Activities on campus included standing for one minute to show a commitment to stand up against poverty while a pledge was read aloud. It is a symbolic action to represent the larger actions we can take as a community to work together towards the social injustice of poverty. 2500 people on the Windsor campus stood up against poverty. There were also booths in the CAW quad to let people know what University based organisations/clubs are doing and how they can help.

OPIRG had a display on fair trade. Oxfam focused on clean water. EWB (Engineers Without Borders) focused on appropriate access to technology and how it can alleviate poverty and provide opportunity.

One of the goals of Stand up + Speak Out was to break last years record of 23.5 million people who stood for one minute.

This year over 38.8 million people, in 110 countries have broken the Guinness World Record for the largest number of people to “STAND UP AGAINST POVERTY” in 24 hours.

That's pretty exciting.

A big question is...how do we take further actions to stand up against poverty year long? It's great for people to get together on one day but it's even more important we continue the trend.

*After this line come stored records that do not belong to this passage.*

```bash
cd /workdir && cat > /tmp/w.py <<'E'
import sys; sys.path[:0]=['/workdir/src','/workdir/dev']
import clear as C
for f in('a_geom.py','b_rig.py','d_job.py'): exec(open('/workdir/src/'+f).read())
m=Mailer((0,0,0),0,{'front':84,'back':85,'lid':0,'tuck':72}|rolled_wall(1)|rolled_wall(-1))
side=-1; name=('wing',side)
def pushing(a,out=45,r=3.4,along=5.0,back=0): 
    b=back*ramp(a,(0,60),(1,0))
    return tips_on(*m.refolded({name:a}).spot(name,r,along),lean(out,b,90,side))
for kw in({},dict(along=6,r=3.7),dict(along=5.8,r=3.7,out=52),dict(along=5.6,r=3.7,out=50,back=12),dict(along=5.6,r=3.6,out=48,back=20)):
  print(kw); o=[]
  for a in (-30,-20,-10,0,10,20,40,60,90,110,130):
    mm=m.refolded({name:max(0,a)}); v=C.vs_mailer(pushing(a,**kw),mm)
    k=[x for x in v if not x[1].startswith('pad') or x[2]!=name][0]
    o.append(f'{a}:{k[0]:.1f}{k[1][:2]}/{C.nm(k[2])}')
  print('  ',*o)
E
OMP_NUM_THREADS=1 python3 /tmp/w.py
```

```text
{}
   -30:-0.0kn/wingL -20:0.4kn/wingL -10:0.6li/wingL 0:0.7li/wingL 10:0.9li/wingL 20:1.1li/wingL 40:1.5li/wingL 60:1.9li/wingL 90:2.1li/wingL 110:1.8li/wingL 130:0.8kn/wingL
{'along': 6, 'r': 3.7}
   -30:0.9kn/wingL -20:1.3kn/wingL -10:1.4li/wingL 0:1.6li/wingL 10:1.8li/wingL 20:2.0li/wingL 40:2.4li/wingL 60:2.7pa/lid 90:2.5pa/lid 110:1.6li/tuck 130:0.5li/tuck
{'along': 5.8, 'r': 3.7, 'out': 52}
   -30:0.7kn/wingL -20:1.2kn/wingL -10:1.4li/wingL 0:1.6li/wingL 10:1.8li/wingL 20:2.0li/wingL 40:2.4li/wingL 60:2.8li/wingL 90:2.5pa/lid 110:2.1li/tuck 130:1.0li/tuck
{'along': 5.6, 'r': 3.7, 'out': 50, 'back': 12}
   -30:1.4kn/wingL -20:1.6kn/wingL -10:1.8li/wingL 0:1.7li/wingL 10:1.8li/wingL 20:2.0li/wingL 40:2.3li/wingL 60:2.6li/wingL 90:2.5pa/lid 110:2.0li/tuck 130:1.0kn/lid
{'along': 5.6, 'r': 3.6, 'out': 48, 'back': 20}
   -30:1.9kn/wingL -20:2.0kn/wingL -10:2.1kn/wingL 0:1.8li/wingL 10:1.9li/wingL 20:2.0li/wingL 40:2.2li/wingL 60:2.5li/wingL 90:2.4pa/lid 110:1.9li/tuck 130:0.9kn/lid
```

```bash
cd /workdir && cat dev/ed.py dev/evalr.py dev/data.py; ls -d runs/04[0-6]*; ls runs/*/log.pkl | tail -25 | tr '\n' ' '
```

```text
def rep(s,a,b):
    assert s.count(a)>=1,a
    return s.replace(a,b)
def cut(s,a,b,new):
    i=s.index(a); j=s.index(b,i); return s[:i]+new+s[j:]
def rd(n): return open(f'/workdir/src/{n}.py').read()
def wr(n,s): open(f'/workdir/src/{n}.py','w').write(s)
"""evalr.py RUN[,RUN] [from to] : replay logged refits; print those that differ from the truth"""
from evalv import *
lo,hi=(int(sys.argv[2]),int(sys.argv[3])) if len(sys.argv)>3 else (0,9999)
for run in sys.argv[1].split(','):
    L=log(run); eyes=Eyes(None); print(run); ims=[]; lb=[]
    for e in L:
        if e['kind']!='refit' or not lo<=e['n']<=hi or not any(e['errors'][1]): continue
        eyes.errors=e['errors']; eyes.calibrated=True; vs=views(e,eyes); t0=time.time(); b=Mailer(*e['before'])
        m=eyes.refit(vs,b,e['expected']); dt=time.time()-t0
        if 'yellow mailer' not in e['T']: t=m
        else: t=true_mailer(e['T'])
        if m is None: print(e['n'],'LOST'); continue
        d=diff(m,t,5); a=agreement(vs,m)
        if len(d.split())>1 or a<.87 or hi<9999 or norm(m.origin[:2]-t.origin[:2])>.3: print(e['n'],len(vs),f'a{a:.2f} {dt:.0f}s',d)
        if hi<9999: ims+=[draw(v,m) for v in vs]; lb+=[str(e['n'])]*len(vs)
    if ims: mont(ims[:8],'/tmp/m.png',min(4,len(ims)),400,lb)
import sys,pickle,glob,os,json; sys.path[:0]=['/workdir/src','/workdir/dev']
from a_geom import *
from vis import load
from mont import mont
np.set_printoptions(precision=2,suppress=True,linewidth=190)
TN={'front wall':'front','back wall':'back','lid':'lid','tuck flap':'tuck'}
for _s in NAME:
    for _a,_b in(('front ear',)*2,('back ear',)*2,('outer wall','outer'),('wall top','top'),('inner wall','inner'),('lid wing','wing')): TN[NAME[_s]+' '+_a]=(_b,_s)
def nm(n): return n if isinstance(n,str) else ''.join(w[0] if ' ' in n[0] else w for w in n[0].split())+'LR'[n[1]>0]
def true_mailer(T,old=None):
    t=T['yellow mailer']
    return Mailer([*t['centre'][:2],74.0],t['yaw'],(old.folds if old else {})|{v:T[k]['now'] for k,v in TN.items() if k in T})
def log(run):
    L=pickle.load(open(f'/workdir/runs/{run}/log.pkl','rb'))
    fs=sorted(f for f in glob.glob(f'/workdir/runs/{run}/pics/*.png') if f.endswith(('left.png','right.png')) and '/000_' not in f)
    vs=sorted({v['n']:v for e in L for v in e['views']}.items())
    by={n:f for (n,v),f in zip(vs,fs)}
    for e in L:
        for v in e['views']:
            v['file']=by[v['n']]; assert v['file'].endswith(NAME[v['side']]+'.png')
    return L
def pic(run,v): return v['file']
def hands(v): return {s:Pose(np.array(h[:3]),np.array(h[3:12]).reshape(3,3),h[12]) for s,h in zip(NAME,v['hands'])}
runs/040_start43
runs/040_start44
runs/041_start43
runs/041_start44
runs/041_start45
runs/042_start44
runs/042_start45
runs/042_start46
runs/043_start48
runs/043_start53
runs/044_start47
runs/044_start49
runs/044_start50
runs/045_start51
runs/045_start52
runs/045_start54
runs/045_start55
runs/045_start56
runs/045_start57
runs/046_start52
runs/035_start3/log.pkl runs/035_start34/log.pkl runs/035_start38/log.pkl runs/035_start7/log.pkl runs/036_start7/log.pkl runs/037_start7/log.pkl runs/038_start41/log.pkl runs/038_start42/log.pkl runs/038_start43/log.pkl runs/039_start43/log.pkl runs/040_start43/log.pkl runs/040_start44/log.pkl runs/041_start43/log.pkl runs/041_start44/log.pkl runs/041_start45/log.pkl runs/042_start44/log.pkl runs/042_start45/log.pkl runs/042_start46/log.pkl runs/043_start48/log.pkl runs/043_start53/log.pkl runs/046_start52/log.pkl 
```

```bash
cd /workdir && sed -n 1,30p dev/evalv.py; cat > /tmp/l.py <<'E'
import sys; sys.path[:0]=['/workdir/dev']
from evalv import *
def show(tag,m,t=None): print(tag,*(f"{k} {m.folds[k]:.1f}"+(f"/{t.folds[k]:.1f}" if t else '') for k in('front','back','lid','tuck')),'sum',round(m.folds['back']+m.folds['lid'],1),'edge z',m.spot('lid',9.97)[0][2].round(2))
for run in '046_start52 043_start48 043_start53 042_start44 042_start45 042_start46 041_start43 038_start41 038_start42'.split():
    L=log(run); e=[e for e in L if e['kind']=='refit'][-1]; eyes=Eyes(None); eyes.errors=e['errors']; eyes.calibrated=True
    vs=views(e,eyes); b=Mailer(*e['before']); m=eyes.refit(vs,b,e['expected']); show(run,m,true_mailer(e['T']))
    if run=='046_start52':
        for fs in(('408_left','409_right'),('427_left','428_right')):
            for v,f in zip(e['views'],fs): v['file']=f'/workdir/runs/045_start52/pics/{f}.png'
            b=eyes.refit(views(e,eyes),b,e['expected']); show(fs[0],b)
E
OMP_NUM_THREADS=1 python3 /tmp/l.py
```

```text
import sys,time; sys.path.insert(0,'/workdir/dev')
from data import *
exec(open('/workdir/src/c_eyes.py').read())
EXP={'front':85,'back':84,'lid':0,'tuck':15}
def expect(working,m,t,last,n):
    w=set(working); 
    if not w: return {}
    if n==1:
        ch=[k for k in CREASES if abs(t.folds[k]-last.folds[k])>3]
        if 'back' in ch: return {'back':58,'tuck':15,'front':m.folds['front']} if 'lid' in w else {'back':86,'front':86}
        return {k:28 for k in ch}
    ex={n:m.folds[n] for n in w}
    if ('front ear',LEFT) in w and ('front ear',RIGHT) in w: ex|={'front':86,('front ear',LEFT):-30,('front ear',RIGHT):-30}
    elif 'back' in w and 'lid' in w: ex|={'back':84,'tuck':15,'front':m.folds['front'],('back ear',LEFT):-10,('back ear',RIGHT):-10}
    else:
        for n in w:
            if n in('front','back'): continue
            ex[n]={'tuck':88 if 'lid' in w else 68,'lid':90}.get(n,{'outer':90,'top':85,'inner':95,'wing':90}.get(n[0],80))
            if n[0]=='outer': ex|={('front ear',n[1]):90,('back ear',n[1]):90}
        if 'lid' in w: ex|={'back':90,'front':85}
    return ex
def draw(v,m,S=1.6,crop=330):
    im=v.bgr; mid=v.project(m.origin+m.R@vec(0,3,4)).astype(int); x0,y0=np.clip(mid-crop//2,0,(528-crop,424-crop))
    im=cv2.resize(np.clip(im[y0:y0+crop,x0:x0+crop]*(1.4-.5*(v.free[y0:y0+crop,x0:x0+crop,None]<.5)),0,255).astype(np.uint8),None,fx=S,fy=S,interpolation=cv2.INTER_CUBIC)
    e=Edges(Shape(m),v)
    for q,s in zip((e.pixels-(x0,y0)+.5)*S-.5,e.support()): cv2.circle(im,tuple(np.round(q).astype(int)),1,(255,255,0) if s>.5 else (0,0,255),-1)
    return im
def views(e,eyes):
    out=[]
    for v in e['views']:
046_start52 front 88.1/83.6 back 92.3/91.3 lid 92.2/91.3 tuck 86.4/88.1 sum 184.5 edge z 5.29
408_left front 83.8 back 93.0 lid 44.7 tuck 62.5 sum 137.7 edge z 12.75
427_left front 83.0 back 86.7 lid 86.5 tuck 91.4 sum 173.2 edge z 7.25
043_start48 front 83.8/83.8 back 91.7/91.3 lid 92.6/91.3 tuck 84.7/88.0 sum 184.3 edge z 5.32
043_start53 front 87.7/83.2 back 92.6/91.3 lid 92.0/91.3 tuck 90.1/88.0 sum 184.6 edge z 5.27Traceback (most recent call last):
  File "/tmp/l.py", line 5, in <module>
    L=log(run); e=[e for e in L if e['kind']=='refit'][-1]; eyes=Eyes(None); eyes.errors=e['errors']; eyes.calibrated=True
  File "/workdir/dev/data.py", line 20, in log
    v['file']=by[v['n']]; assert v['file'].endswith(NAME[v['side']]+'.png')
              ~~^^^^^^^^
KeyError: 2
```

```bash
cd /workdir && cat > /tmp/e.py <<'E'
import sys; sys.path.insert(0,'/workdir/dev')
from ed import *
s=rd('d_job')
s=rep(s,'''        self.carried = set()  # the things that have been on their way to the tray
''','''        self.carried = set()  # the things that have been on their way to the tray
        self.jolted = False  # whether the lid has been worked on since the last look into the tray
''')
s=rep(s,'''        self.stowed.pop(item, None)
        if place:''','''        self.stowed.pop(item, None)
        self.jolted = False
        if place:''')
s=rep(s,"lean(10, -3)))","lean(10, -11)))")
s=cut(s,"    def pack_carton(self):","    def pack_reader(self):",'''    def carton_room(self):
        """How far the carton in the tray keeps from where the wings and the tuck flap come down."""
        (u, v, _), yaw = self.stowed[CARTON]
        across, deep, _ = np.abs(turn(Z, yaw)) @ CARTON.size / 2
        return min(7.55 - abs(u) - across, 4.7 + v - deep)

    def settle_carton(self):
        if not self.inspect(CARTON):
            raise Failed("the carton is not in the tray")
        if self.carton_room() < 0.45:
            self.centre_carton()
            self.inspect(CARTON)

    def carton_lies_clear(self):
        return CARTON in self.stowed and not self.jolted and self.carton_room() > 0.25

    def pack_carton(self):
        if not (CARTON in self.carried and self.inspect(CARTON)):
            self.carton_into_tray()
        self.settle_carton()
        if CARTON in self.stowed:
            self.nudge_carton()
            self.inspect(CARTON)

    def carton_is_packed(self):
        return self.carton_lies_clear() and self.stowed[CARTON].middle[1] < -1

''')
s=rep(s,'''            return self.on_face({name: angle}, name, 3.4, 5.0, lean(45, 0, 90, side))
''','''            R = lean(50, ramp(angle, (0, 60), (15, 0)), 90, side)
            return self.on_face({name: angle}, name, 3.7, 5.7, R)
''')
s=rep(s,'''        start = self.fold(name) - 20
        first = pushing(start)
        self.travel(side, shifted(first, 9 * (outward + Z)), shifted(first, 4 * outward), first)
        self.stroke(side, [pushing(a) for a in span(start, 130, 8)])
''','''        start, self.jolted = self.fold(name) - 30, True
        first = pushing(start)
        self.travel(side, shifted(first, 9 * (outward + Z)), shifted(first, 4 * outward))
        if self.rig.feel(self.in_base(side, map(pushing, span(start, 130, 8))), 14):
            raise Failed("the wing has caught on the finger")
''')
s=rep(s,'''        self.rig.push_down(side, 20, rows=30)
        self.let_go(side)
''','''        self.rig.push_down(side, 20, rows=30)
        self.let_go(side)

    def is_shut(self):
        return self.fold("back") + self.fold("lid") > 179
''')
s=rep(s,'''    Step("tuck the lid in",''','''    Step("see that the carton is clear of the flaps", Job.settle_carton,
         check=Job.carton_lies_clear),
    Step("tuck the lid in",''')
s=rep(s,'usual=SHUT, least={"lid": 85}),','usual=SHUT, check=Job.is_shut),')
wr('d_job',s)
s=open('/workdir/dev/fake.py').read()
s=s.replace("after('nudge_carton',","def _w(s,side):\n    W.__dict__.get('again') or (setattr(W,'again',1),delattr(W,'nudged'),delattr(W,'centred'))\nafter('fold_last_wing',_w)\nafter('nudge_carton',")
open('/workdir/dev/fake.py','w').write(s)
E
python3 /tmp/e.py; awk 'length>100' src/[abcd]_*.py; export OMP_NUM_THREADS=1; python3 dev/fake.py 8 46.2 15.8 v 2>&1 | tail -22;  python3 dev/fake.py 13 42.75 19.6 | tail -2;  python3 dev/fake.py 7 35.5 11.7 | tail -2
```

Buy fair trade, write to your Member of Parliament or a member in the Cabinet letting them know you want them to take pro-poor actions, be informed on what's going on in the world, don't waste food or water, donate your time (or money) to an organisation and help out with their events.

Stand up for equality, justice, hope, and opportunity- for everyone- everyday and in what you do. You don't have to save the world, but there are small, very tangible, actions we can take at home. Ignorance is not an excuse.

"Activism is my rent for living on this planet"
- Alice Walker

1 comment:

Tanya D. said...

Good for you guys!
I think it's really important that you pointed out that this should be a year-long effort, not just a one-day event.